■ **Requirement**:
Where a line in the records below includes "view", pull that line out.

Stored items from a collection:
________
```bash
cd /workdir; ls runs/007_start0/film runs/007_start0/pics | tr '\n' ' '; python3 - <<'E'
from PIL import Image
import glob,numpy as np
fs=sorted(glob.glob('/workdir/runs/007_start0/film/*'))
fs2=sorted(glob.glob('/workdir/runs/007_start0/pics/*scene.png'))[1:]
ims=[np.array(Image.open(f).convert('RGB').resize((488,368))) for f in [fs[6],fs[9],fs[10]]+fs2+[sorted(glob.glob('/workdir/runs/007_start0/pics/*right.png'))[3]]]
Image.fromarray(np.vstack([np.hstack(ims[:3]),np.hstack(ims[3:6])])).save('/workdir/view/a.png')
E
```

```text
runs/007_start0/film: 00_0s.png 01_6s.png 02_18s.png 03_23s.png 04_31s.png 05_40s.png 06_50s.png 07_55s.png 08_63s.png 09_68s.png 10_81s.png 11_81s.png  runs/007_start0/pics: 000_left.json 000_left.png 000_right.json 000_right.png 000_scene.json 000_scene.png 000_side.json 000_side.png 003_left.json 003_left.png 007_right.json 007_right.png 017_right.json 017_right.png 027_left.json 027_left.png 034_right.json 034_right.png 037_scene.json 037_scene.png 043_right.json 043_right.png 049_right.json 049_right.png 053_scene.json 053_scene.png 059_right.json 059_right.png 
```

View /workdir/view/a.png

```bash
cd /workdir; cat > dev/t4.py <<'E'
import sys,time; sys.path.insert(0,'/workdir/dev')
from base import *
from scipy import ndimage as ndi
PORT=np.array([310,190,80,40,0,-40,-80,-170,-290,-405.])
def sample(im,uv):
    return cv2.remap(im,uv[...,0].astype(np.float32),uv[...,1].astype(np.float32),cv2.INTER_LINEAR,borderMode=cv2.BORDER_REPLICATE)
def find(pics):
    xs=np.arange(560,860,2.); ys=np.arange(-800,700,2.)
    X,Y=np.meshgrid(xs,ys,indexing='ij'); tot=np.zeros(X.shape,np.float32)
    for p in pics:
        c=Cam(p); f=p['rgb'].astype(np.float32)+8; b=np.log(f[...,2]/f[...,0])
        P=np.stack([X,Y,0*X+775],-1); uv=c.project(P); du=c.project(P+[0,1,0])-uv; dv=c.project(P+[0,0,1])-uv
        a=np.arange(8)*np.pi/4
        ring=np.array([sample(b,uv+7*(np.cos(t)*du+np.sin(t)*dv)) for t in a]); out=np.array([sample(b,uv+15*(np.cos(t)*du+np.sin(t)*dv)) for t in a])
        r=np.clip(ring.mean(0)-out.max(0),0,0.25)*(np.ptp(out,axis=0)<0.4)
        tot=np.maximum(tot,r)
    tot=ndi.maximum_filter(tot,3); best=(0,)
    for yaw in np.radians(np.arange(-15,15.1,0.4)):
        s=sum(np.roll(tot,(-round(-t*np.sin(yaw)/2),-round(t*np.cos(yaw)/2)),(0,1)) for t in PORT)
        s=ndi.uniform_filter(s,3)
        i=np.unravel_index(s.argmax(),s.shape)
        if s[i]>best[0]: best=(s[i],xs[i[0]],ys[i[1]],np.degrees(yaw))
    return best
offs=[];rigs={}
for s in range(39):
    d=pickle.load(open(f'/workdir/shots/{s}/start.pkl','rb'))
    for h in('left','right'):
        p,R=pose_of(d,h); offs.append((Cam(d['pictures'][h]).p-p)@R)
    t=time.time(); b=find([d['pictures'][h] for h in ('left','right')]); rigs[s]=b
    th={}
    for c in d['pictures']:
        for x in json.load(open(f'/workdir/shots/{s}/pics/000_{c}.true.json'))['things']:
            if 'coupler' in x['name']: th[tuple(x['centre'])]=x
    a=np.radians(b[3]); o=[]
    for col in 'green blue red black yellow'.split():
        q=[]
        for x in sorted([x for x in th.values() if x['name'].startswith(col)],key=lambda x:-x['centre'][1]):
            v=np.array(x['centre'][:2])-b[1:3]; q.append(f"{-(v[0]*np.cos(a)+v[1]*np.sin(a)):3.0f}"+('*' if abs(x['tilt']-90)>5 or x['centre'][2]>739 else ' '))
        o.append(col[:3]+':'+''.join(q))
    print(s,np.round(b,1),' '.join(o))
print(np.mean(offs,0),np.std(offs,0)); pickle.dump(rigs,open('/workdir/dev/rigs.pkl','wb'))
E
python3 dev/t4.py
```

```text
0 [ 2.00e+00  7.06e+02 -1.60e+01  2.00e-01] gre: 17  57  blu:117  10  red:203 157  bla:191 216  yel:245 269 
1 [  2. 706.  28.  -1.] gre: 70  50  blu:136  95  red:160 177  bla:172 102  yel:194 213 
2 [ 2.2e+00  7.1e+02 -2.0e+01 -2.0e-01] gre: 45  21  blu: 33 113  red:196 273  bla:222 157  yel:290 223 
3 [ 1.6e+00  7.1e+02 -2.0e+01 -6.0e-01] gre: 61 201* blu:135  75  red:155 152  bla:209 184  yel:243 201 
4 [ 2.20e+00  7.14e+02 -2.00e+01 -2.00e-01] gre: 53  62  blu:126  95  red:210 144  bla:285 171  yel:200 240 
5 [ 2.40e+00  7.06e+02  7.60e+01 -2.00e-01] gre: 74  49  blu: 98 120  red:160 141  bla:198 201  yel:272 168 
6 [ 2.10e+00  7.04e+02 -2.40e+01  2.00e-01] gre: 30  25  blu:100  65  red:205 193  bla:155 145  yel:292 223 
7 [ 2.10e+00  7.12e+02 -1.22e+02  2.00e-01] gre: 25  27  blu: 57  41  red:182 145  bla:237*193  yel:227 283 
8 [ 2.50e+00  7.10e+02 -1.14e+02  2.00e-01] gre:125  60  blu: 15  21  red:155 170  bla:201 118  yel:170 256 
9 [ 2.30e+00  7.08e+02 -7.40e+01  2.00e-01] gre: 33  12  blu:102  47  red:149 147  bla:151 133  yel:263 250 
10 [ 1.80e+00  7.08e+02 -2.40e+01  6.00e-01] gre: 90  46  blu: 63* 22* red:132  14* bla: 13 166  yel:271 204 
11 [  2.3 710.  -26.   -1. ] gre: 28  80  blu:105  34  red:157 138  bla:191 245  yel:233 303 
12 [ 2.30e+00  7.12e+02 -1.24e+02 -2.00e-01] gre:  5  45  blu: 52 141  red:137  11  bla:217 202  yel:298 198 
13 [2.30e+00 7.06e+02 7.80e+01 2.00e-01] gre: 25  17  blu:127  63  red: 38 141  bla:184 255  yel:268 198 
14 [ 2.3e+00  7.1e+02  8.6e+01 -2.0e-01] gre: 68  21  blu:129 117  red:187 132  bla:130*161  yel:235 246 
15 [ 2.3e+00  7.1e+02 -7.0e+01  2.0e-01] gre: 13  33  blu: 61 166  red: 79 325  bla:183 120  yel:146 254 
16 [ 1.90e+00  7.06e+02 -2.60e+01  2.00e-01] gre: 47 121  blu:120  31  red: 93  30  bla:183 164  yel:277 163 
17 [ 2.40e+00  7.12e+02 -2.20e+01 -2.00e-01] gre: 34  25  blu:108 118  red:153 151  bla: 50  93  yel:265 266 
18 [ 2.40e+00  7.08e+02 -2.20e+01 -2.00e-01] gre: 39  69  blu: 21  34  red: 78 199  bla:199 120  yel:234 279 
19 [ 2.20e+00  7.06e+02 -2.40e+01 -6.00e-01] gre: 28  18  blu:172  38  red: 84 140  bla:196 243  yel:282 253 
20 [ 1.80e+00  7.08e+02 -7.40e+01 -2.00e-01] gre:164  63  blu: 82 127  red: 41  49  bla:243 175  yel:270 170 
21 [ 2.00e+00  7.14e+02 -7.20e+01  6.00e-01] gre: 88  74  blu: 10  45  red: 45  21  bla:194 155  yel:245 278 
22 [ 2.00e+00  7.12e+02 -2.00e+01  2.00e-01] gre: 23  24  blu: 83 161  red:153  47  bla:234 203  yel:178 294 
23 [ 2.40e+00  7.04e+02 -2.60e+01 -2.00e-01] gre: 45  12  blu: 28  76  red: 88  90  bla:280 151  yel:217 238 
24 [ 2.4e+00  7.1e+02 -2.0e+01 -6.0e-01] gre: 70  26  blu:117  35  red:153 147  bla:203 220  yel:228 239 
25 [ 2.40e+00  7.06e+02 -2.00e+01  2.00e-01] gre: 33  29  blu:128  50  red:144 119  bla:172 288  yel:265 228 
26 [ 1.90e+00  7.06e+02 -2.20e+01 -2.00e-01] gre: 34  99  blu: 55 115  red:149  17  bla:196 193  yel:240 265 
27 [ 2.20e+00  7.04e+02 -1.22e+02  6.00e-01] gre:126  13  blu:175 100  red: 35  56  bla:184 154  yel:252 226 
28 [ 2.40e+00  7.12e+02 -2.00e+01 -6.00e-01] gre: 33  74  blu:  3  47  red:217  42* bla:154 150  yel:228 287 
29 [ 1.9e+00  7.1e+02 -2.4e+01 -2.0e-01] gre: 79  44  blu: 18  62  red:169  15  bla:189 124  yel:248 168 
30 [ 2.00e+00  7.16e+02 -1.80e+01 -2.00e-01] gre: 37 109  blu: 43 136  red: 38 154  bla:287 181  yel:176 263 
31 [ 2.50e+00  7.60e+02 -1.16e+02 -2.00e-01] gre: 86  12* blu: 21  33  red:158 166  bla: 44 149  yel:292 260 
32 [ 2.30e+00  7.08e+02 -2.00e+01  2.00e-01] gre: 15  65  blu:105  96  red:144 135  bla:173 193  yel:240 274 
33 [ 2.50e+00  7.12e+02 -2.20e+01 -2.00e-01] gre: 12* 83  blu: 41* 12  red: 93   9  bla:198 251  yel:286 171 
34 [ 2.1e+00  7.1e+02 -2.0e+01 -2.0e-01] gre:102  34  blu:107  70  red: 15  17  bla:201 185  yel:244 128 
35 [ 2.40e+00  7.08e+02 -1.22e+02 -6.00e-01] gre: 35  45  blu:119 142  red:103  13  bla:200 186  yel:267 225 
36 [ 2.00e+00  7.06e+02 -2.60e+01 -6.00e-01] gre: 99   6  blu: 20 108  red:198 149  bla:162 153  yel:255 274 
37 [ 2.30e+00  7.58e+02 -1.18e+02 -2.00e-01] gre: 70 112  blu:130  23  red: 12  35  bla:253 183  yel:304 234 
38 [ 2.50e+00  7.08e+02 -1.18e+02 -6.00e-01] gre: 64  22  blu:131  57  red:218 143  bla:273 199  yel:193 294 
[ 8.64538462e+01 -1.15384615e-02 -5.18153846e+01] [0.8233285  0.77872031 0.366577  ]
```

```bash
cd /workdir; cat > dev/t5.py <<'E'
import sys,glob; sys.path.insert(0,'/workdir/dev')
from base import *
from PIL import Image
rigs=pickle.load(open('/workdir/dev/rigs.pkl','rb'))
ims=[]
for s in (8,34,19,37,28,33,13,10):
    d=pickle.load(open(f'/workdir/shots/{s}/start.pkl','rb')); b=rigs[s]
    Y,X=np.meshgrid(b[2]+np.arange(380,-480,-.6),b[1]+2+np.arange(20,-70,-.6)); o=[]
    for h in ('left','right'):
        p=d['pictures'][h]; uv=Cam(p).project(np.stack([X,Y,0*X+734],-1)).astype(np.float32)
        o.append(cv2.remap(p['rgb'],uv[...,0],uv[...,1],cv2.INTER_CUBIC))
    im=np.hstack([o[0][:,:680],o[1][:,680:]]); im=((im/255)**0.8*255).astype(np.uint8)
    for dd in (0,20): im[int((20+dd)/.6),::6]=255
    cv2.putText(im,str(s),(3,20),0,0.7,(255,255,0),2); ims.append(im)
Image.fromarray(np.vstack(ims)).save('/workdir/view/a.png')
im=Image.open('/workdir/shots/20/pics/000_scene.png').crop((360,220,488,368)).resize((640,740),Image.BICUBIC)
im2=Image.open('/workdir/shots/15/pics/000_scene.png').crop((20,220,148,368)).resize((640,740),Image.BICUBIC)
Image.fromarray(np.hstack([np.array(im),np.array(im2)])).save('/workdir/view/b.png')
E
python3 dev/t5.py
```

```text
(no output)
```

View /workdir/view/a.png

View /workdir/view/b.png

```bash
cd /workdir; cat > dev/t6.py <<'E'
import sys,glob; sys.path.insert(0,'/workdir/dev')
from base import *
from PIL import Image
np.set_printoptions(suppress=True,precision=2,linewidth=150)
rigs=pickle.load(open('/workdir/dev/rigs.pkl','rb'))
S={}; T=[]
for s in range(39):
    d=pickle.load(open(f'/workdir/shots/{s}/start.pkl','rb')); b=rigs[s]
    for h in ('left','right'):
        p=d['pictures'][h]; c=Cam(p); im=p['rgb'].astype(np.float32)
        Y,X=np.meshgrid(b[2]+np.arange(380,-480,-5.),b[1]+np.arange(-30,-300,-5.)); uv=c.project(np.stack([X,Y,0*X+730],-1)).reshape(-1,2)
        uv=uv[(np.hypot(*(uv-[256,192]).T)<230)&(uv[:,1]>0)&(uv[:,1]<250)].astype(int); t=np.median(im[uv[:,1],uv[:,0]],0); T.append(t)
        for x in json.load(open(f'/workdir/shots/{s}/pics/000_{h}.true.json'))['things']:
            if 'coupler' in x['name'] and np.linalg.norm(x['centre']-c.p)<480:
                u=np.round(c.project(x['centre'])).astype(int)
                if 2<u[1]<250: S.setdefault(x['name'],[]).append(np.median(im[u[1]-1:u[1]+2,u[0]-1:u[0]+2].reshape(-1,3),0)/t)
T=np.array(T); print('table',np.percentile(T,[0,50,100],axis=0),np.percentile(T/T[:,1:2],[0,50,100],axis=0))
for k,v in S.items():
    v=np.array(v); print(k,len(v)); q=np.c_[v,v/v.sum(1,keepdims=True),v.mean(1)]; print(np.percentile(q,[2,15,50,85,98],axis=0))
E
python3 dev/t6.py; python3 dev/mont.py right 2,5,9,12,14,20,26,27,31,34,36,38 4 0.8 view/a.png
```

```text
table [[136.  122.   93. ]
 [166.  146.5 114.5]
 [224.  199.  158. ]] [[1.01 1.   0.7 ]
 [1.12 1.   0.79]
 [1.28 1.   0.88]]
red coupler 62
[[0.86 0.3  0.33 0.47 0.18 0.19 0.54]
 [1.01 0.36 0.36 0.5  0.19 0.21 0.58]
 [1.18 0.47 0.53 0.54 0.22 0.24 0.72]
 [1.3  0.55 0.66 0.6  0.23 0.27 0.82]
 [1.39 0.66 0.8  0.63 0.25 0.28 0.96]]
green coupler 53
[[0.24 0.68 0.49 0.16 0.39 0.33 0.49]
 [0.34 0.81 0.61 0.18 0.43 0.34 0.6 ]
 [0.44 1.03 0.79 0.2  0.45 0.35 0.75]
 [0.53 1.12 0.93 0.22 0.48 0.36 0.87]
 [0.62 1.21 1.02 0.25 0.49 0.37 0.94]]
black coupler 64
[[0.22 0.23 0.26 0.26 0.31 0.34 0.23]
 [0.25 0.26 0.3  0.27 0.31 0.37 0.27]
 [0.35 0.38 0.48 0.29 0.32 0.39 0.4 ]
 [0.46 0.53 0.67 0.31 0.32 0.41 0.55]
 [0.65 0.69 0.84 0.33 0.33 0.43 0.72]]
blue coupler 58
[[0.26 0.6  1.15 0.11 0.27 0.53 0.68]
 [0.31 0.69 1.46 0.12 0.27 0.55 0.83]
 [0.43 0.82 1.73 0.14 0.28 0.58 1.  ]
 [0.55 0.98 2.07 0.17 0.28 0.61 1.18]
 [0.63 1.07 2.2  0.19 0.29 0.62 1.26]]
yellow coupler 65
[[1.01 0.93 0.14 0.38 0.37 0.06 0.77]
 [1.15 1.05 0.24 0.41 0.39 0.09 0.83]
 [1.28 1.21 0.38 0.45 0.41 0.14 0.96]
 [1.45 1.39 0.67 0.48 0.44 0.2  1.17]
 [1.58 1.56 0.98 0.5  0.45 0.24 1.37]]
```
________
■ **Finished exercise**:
Image.fromarray(np.vstack([np.hstack(ims[:3]),np.hstack(ims[3:6])])).save('/workdir/view/a.png')
View /workdir/view/a.png
Image.fromarray(np.vstack(ims)).save('/workdir/view/a.png')
Image.fromarray(np.hstack([np.array(im),np.array(im2)])).save('/workdir/view/b.png')
View /workdir/view/a.png
View /workdir/view/b.png
python3 dev/t6.py; python3 dev/mont.py right 2,5,9,12,14,20,26,27,31,34,36,38 4 0.8 view/a.png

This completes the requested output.